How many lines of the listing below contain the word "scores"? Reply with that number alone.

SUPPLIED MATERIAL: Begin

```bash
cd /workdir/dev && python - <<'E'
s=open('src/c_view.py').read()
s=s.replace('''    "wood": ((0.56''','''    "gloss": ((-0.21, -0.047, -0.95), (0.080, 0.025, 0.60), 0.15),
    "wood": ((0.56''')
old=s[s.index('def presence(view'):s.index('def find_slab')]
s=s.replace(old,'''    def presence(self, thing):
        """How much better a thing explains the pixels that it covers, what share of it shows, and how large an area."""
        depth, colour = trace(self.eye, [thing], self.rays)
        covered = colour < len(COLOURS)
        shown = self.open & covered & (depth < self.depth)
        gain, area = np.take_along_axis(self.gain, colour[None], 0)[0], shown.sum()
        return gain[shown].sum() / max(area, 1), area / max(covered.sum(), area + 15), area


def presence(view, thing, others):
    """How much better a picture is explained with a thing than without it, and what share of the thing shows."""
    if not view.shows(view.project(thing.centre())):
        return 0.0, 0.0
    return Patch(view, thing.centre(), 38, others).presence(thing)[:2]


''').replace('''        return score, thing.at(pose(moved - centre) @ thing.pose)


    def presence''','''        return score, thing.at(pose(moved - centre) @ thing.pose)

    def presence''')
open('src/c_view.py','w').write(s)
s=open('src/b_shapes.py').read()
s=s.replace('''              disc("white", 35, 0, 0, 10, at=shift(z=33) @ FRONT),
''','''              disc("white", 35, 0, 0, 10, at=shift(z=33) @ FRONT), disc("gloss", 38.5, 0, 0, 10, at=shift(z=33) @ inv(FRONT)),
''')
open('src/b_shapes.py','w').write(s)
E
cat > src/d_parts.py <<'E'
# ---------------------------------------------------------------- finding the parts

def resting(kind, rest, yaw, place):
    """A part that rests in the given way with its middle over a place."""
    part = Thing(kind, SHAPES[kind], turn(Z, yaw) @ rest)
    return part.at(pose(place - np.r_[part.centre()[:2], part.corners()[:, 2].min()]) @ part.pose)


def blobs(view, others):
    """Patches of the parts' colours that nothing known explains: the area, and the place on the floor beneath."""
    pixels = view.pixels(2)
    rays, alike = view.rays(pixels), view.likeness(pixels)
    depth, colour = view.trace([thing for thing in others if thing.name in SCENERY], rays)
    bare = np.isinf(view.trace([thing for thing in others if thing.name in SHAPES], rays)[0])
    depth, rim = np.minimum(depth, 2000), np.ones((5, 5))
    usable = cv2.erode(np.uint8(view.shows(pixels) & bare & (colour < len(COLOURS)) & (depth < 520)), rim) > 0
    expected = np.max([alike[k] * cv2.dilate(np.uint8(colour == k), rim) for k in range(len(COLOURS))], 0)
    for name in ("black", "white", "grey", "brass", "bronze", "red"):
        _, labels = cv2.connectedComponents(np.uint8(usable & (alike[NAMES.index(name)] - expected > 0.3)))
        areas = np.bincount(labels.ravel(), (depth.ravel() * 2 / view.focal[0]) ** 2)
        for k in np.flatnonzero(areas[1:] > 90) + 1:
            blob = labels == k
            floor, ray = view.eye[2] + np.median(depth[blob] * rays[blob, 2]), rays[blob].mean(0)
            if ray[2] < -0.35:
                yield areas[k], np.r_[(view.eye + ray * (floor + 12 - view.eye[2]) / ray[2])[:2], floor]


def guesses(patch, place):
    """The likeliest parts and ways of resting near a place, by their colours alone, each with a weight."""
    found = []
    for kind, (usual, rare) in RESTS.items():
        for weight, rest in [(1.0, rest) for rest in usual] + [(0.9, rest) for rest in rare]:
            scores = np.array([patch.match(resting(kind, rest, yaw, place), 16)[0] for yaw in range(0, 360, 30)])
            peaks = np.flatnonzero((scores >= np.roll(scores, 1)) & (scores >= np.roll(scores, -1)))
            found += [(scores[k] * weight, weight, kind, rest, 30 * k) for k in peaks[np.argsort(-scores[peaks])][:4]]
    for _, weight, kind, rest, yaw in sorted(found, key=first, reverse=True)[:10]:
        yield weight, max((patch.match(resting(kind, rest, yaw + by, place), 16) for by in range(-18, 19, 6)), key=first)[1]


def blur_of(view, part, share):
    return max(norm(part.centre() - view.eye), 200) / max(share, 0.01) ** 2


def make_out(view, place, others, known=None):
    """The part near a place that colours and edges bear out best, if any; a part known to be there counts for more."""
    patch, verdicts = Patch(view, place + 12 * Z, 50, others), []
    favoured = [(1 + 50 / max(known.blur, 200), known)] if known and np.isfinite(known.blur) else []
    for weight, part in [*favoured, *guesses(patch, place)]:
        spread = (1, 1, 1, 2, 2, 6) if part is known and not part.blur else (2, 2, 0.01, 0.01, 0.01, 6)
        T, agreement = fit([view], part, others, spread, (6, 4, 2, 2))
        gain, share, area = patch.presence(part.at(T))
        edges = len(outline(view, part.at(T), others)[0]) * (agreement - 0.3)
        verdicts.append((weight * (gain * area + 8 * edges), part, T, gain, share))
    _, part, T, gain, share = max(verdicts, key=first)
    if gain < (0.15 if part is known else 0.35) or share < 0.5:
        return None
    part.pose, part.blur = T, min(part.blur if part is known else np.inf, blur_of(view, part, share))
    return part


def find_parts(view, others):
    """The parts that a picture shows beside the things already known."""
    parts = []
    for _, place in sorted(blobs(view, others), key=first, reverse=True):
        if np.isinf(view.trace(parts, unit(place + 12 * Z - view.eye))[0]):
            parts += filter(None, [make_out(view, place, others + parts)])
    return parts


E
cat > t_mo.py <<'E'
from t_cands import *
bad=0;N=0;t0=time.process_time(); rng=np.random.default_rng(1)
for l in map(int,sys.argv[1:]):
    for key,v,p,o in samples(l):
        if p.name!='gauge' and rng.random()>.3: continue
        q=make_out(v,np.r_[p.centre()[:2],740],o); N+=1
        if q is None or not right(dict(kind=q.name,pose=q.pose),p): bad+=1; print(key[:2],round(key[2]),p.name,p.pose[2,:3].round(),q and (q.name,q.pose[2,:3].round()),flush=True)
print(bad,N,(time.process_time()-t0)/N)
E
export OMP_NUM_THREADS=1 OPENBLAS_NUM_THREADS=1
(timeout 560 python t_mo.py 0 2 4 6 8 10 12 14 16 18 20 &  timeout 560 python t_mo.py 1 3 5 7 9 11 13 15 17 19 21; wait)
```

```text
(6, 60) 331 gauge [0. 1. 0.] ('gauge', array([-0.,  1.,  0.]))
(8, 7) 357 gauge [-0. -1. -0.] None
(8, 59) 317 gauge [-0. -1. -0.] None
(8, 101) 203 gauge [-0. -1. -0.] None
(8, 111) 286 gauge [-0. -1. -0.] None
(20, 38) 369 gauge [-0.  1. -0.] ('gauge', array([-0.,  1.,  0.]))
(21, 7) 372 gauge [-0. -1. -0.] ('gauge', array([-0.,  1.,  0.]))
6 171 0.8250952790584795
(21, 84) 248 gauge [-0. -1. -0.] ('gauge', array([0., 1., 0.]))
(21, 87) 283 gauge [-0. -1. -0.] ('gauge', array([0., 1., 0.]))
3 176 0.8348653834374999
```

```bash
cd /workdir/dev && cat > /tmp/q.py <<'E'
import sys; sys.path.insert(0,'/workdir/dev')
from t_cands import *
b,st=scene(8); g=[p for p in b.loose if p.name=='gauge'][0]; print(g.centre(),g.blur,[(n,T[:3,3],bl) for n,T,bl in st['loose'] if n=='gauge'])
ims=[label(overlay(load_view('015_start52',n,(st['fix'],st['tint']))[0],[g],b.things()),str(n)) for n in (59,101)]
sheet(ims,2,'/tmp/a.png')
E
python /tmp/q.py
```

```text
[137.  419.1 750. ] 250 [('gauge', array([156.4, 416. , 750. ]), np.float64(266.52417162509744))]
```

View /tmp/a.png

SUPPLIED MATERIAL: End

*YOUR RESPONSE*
3